8 Wonders of Kansas art

An 8 Wonder of Kansas Art

M.T. Liggett's Metal Sculptures, Mullinville

Address: U.S. 400, just west of Mullinville
Phone:
Website: www.roadsideamerica.com/story/11212

M.T. Liggett's metal sculptures are an 8 Wonders of Kansas Art finalist because of his fantastical roadside signs and whirligigs that are the background for his car-stopping political opinions.

Residents of tiny Mullinville, in Kiowa County, are used to the sound of screeching brakes on Route 400, just west of town. No, the city hasn't put in a speed trap. There are no barriers to the smooth flow of traffic.

Except for one thing.

Make that hundreds of things - hundreds of windmills and whirligigs; fantastical birds, demons, dragons and bugs; gnarly characters with long, warty noses, buck teeth and springs popping out of their heads; chickens wearing boots, a gigantic green alligator, a snowman with a rooster on his head, pot-bellied men, befanged women...all made of welded and brightly painted scrap iron.

And if all this weren't enough, many of these bizarre metallic cartoons bear captions that are the last word in political incorrectness.

The creator of this display of political commentary and folk art, M.T. Liggett has been called many things - a prairie populist, an equal-opportunity annoyer, a grouch. He's ornery, cantankerous and contrary, but so funnier than - well, than his icon Ted Turner as a big green nerdy lizard. Wearing a neck tie.

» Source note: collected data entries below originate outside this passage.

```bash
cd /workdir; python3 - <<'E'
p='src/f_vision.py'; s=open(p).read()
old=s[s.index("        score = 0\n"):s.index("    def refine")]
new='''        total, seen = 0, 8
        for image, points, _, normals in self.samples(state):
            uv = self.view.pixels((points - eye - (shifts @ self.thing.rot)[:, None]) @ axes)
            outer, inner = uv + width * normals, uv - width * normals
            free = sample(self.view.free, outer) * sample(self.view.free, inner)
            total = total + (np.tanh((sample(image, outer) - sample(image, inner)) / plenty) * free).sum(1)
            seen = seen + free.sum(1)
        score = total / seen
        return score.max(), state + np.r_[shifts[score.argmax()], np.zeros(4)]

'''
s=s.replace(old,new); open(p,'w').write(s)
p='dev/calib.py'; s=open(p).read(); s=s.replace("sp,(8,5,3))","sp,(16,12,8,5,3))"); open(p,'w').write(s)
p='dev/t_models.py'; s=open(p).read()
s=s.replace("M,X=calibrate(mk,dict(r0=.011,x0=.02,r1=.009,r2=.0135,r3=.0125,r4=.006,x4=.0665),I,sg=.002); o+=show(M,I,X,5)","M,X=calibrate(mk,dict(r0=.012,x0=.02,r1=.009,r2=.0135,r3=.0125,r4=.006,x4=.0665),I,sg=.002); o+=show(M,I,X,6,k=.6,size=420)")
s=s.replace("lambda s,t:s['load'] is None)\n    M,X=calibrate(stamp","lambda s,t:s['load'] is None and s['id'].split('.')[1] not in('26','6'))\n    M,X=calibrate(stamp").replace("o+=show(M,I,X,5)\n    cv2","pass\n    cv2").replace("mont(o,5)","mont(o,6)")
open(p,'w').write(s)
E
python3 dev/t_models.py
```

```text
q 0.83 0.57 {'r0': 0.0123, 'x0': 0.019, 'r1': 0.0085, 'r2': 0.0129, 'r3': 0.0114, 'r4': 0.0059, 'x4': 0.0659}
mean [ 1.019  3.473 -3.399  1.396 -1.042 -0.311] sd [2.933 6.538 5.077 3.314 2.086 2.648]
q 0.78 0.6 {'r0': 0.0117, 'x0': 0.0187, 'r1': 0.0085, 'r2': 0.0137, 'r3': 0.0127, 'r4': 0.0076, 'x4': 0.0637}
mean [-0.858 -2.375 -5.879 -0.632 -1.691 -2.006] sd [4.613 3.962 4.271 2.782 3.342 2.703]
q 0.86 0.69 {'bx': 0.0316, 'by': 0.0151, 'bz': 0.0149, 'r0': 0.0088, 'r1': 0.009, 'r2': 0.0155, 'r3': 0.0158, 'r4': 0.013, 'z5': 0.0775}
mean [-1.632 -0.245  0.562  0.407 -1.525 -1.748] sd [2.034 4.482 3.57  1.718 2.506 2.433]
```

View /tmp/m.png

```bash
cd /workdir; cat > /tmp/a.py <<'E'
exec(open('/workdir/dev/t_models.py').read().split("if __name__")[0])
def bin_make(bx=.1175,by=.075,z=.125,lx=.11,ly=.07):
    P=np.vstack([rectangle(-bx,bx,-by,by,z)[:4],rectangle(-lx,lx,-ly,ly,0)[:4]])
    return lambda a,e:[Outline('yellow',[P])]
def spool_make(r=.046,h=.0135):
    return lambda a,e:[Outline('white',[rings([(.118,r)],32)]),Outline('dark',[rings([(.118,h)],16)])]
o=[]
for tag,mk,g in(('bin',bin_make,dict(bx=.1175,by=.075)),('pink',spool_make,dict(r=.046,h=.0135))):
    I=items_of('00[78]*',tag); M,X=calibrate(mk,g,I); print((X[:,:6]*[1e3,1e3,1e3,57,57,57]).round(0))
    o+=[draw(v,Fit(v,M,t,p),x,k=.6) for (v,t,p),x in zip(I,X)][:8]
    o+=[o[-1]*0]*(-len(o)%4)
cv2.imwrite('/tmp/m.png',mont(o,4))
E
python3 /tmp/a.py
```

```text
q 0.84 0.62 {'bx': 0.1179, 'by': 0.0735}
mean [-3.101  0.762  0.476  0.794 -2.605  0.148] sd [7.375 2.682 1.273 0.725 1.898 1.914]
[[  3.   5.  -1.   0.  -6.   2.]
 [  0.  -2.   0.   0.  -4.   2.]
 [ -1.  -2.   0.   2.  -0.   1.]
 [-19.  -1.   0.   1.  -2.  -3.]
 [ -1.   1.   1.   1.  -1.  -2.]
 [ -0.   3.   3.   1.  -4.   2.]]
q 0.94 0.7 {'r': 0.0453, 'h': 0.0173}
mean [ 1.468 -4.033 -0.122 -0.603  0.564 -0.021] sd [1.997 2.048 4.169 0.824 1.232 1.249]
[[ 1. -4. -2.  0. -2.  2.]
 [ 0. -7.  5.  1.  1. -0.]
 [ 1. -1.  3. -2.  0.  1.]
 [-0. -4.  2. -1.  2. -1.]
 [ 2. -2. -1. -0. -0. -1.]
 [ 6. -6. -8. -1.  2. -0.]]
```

Liggett, 73 (in 2004), traveled the world during his military career, but never really strayed far from Mullinville. "I've had the same mailing address for 73 years. I was born in a claim shack on that hill," he says, gesturing towards the pasture where his crazy mishmash of satirical artwork spins and bobs in the prairie wind.

Liggett is a big fellow with iron-gray hair, large workingman's hands, and a loud, gruff voice. He typically wears bib overalls and looks as if he's ready to climb into the cab of a combine. He works in an old barn on Elm Street.

Castoffs and pieces of unfinished projects are everywhere - an iron cut-out of a strange bird with big feet, a disembodied arm cut from metal, a cylinder bar from a combine, a center-rim truck tire, more junked road signs, a shank from a fertilizer applicator, tilling discs, rotary hoe wheels - fits and starts of Liggett's metallic lampoons and cartoons, which he calls "totems."

Liggett's main "gallery" is a pasture he owns on the 400 Highway, just around the corner from his workshop.

Liggett's love of color and controversy extends to his kaleidoscopic house, called the "wacky shack," which is painted in dizzying rainbow of bright colors - red, green, blue, yellow, aqua, pink, 26 in all. He painted his house in Crayola colors after a city official told him he couldn't.

"I'm just a little bit ornery," he said, smiling."

Source: Excerpts from Mary Hooper's article about M.T. Liggett story in The Legend, Summer 2004.

The Grassroots Art Center in Lucas owns and displays more than three dozen Liggett sculptures.